Before: KLEINFELD, McKEOWN, and IKUTA, Circuit Judges.

      Xi-Cheng Zhou appeals the BIA’s decision affirming the dismissal of his

second motion to reopen his removal proceedings. We have jurisdiction under 8

U.S.C. § 1252.

        *
             This disposition is not appropriate for publication and is not precedent
except as provided by 9th Cir. R. 36-3.
        **
             The panel unanimously concludes this case is suitable for decision
without oral argument. See Fed. R. App. P. 34(a)(2).
      The BIA did not abuse its discretion in denying Zhou’s second motion to

reopen. Zhou failed to show that the enforcement of family planning policies in

his village became more stringent since his 2001 hearing. See Feng Gui Lin v.

Holder, 588 F.3d 981, 986 (9th Cir. 2009). The letters from the Yingqian District

Resident Committee and Yingqian Village Family Planning Office do not state that

there has been a change in policy or practice after 2001. See id. Further, they are

not material to Zhou’s situation, because they do not address how the family

planning rules apply when one of the spouses is a U.S. citizen. See id. at 988–89.

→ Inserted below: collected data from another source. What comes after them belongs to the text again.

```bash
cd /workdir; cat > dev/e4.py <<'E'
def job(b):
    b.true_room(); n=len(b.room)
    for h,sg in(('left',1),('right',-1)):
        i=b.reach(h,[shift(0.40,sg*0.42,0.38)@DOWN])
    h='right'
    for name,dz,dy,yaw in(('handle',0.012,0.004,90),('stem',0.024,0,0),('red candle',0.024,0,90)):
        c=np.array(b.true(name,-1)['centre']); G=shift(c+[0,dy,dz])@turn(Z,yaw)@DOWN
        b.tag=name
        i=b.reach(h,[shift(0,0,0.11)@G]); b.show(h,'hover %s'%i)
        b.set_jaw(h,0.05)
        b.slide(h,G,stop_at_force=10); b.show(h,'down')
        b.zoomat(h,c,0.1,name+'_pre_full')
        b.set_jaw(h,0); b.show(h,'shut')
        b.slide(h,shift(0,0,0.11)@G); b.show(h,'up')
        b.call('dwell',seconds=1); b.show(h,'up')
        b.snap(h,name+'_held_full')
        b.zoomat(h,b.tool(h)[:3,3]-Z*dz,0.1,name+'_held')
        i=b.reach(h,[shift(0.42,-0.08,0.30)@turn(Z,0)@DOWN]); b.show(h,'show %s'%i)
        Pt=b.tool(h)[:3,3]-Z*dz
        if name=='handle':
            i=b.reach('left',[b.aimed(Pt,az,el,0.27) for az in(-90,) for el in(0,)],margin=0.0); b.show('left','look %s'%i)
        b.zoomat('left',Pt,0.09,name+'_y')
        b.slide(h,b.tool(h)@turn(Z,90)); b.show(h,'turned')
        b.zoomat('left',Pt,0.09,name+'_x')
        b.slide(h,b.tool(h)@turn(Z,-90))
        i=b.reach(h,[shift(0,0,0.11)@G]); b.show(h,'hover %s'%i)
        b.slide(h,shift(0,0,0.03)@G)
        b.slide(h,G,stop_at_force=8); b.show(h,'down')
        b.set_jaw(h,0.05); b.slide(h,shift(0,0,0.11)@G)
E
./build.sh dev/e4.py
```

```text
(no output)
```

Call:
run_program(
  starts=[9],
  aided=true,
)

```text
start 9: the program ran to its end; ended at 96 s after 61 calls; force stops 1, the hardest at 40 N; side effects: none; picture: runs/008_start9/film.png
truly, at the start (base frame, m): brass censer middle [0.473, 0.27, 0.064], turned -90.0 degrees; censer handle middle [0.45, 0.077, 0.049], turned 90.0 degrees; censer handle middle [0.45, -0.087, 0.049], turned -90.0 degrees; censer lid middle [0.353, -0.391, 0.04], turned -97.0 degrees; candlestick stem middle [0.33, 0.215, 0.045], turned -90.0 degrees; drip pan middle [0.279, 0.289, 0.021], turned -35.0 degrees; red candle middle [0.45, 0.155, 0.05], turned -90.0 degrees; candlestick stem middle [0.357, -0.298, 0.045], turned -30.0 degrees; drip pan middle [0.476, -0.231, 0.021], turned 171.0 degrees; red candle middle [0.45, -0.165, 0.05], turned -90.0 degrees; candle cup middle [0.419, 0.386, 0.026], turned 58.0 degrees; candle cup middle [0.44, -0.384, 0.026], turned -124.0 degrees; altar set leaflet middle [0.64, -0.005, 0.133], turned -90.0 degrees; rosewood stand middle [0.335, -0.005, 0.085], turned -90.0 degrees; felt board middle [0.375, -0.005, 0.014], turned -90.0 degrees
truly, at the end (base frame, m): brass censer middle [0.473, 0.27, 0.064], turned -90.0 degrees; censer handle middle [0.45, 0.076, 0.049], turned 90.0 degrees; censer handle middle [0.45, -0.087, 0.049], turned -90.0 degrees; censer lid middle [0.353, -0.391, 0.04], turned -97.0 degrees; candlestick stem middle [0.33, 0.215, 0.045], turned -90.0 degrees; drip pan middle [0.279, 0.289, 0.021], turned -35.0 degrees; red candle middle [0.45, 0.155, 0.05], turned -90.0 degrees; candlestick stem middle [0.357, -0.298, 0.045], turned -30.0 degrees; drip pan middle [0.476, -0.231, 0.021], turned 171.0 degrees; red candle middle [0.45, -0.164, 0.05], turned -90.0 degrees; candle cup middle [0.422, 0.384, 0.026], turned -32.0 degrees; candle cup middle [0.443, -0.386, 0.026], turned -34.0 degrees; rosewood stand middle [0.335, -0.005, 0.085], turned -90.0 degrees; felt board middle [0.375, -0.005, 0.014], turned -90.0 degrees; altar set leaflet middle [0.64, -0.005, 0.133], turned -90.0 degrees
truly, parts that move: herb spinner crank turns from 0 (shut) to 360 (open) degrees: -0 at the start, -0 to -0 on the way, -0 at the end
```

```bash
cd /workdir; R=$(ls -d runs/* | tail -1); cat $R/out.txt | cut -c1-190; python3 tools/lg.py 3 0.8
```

Neither the affidavit by Xiqiu Zou nor Zhou’s statement in his affidavit regarding

the information he obtained from Xiqiu Zou are material, because there is no

indication that Xiqiu Zou’s children were born outside of China or that his wife is a

citizen of a foreign country. See id. at 986. Furthermore, neither the 2008 Country

Report from the State Department nor the Congressional-Executive 2009 Annual

Report, to which this court gives “special weight,” Aguilar-Ramos v. Holder, 594

F.3d 701, 705 n.6 (9th Cir. 2010), demonstrate a change in conditions in China

since March 23, 2001. Instead, both reports demonstrate a continuation of

previous family planning policies in China.

      PETITION DENIED.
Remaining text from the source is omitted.